这时忽然传来一阵喝彩,原来台上绍铁夫双剑抛空,上步中门一击重拳,竟然将金刀螂击翻在地,复又接住双剑,交叉置于背后。绍铁夫本来身材颀长,看起来真是玉山巍巍,难怪众人齐声喝彩。

蝇王此刻看似悠闲,实际内心也万分焦急,他知道五行蛊人体重不变,故而绍铁夫可以将其打翻,但是像要彻底战胜金刀螂,几乎是不可能的。蝇王站起来四处看看,却没发现要等的人,内心也暗自怀疑,莫非此计失算不成。

果然金刀螂翻身起来,悍然用手直接去擒拿长剑,绍铁夫收剑不及,被抓个正着,一时不知如何应付。

就在众人全神贯注于台上战局时,从墙外传来一阵吱吱呀呀的二胡声,那拉二胡之人似乎正在调弦,所以声音断断续续黯哑干枯,由于声音不大,加上众人并不在意,所以几乎都未发觉。

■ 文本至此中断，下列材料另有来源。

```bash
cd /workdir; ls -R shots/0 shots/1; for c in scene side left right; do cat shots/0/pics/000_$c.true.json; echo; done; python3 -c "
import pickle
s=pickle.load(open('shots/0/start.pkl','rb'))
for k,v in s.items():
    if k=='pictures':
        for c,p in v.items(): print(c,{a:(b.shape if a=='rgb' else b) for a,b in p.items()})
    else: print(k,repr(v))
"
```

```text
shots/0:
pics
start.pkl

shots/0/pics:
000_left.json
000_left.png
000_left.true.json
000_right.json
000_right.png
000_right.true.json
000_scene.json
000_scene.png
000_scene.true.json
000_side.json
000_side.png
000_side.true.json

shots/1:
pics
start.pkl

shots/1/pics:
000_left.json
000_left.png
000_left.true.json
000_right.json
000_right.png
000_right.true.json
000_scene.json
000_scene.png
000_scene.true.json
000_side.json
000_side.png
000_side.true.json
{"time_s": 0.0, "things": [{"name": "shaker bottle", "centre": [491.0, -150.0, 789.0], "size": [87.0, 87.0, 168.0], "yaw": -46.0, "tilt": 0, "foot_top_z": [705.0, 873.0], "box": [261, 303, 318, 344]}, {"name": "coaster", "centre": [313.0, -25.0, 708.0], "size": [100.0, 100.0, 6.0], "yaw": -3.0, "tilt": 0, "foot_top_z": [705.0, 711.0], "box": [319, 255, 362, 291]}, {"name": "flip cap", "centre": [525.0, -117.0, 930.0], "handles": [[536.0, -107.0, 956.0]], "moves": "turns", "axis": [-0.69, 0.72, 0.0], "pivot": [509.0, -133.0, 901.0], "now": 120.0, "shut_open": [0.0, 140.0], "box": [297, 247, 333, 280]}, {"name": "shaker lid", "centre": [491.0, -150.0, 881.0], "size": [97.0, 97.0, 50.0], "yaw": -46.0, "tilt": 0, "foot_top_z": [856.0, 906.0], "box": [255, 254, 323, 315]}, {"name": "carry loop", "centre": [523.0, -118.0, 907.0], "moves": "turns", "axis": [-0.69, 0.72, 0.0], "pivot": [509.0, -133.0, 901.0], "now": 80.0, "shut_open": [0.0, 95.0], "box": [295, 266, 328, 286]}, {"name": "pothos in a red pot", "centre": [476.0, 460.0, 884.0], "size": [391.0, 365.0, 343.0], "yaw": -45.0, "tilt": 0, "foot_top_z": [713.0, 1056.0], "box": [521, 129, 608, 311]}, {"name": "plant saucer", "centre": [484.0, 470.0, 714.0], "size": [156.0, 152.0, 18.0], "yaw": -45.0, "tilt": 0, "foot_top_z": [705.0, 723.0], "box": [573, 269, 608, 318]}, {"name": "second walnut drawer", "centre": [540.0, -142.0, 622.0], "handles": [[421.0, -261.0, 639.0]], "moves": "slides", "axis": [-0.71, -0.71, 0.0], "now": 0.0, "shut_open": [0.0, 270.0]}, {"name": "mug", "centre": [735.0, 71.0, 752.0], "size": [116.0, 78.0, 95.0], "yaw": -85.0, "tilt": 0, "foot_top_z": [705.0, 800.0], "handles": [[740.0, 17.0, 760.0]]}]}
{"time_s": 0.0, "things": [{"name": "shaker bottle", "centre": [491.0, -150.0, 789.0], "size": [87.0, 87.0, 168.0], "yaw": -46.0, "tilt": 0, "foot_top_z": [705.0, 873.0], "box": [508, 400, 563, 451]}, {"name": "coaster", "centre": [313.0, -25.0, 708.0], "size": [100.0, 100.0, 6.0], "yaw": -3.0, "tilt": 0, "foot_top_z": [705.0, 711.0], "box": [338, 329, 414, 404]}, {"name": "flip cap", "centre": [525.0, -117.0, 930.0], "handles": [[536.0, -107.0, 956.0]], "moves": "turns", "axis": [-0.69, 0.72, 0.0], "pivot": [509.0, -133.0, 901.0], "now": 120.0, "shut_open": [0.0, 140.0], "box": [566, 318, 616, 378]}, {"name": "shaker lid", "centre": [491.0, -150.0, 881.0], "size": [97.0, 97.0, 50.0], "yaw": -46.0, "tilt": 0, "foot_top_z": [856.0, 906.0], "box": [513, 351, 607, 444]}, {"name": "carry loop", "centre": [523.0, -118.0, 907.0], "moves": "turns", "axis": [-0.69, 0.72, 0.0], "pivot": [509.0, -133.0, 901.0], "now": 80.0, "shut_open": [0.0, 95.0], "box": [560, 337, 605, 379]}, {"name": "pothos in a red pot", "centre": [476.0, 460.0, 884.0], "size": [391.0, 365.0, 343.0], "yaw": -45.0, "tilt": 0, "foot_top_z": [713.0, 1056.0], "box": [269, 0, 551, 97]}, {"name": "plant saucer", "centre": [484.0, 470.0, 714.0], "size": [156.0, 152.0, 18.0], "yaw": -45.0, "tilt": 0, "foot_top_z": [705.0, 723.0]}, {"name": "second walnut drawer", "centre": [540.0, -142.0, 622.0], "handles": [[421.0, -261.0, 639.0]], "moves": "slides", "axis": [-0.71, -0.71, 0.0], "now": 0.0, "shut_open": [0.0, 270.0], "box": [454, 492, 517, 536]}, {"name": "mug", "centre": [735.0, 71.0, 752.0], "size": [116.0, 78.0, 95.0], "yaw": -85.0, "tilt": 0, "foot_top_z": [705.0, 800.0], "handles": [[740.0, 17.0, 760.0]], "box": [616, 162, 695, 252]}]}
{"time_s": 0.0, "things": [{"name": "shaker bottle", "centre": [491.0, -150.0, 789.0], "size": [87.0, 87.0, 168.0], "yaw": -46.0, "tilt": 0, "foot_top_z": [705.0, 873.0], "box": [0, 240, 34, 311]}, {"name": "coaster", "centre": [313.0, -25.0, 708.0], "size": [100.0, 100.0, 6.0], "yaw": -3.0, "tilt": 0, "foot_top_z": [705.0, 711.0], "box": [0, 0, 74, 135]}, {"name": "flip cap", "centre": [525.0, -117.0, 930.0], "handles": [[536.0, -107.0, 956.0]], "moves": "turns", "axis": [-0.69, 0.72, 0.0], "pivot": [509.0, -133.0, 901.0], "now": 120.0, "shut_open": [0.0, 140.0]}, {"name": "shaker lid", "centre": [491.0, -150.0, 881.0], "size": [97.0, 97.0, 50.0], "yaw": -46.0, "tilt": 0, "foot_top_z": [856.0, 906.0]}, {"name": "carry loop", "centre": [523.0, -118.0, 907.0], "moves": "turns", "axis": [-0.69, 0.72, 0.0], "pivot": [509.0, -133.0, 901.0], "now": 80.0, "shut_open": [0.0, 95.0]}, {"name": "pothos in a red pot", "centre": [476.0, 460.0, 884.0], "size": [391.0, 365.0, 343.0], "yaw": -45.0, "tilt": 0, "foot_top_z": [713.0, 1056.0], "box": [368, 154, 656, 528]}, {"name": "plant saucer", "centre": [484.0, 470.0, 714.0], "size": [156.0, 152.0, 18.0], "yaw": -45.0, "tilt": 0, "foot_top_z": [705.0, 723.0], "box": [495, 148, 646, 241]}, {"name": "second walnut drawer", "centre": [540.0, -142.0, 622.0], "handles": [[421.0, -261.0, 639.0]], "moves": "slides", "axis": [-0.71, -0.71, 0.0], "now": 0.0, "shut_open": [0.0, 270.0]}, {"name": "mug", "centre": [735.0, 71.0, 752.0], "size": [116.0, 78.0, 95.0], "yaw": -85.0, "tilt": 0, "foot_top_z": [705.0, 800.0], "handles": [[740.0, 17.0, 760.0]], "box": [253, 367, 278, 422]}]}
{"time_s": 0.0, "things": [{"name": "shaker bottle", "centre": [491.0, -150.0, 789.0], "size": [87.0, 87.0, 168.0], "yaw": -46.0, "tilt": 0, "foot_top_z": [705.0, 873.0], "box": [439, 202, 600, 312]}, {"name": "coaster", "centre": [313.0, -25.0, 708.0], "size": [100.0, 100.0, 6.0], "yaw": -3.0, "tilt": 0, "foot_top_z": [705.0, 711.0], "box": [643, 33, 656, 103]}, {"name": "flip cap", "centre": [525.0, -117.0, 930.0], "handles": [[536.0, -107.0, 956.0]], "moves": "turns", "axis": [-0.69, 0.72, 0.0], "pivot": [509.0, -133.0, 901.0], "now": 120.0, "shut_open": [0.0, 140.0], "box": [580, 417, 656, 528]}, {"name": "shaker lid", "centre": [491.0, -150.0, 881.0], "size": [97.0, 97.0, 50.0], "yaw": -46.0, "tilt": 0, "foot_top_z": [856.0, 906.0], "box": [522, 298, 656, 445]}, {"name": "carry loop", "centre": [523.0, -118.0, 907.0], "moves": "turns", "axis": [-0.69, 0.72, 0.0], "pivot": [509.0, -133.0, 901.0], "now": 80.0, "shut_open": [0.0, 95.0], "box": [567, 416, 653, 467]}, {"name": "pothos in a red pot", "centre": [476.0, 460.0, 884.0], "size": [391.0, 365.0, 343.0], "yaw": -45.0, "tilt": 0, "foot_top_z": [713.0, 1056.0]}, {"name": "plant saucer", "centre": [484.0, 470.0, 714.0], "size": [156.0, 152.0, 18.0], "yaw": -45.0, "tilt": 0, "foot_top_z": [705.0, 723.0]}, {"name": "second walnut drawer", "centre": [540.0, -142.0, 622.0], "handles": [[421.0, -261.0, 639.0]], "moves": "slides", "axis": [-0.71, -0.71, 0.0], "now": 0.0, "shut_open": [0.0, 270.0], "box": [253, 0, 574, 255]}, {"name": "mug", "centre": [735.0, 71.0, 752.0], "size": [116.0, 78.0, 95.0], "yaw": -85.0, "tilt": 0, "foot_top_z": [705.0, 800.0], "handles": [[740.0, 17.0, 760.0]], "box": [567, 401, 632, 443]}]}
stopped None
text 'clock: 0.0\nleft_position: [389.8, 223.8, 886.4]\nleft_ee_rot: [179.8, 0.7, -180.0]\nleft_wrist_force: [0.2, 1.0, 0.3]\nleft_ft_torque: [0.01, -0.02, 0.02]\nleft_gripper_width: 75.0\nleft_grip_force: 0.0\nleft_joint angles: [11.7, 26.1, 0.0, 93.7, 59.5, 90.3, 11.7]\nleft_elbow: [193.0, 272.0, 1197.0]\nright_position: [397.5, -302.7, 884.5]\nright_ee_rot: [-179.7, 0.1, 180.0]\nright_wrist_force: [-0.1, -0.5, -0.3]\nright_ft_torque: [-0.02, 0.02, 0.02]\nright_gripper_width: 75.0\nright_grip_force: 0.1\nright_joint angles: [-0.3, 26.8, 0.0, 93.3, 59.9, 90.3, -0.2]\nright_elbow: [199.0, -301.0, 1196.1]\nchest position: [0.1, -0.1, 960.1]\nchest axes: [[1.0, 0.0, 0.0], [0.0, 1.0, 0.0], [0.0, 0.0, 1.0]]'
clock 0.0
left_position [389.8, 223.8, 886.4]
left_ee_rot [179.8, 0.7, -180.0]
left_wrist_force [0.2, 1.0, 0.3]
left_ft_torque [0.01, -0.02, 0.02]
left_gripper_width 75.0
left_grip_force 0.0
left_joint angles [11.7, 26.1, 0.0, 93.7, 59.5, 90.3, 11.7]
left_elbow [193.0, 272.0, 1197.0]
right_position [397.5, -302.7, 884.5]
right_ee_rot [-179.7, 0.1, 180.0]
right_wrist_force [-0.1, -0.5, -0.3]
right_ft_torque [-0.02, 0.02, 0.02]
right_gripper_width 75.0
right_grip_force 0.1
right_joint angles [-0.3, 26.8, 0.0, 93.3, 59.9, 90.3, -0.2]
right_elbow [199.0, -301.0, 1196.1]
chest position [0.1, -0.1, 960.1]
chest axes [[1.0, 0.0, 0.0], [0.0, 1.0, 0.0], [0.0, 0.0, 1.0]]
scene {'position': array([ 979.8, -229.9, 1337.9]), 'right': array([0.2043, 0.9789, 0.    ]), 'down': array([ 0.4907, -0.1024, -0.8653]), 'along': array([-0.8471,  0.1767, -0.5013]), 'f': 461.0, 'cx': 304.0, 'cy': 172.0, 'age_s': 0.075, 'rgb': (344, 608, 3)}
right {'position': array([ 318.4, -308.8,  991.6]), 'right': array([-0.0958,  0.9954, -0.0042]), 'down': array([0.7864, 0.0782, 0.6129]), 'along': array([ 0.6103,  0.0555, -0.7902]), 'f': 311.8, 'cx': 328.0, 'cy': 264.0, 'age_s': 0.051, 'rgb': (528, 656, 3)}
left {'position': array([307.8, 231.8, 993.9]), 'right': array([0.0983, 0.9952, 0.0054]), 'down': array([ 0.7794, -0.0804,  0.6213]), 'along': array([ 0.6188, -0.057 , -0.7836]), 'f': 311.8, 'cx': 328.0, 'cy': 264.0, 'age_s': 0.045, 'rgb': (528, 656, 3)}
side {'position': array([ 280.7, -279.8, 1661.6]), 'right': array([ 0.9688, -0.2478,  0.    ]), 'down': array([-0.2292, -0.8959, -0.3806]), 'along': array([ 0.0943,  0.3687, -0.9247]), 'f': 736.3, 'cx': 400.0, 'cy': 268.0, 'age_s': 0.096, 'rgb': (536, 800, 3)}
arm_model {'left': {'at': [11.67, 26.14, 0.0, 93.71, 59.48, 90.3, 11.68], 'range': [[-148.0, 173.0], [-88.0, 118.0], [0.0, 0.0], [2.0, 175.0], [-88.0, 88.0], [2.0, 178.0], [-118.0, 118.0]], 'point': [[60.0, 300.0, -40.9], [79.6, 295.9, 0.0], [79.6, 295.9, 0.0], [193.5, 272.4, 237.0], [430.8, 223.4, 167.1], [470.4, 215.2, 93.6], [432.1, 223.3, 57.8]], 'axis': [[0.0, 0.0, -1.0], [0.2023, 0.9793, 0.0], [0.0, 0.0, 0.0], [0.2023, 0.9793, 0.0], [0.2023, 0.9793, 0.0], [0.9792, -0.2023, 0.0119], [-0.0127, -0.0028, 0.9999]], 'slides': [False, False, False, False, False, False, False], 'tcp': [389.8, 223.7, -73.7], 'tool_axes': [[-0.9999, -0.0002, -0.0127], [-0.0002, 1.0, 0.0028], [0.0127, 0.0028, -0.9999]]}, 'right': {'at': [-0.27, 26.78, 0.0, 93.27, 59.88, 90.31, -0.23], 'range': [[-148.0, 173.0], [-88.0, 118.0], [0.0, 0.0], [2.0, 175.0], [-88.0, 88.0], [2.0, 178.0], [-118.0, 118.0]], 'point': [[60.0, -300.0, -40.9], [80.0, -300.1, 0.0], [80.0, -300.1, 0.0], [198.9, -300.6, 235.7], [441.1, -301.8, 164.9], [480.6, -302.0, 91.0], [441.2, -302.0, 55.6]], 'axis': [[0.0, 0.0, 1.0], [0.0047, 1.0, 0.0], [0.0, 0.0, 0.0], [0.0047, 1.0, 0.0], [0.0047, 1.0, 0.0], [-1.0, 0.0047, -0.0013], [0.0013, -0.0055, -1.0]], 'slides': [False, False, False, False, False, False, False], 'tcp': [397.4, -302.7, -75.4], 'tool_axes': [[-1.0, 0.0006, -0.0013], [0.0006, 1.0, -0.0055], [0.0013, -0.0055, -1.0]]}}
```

第一个做出反应的是蝇王,他长舒一口大气,摇了摇头,似乎在放松紧绷的心情。接着绍铁夫感觉剑上压力骤减,金刀螂瞬间变得羸弱不堪,蜷曲双臂颤抖不已,似乎遇到什么极为恐惧的东西。看这情形,绍铁夫不容犹豫,双剑齐发,迅速挑了金刀螂锁骨,再次背剑而立。

台下人疯狂一样吼叫,声浪一阵一阵,绍铁夫虽然不晓得是何缘故,以为对手疾病突发,便面向大众挥手致意,高声道:“侥幸,侥幸!”赤川腾地站起来,高声喝道:“不要喧闹,这一局不算,金刀螂突发奇疾,再来一次!”

台下人又重新喧闹,指责赤川不讲规矩,企图用车轮大战拖垮绍铁夫,赤川并不理会,挥手让土蜈蚣上台。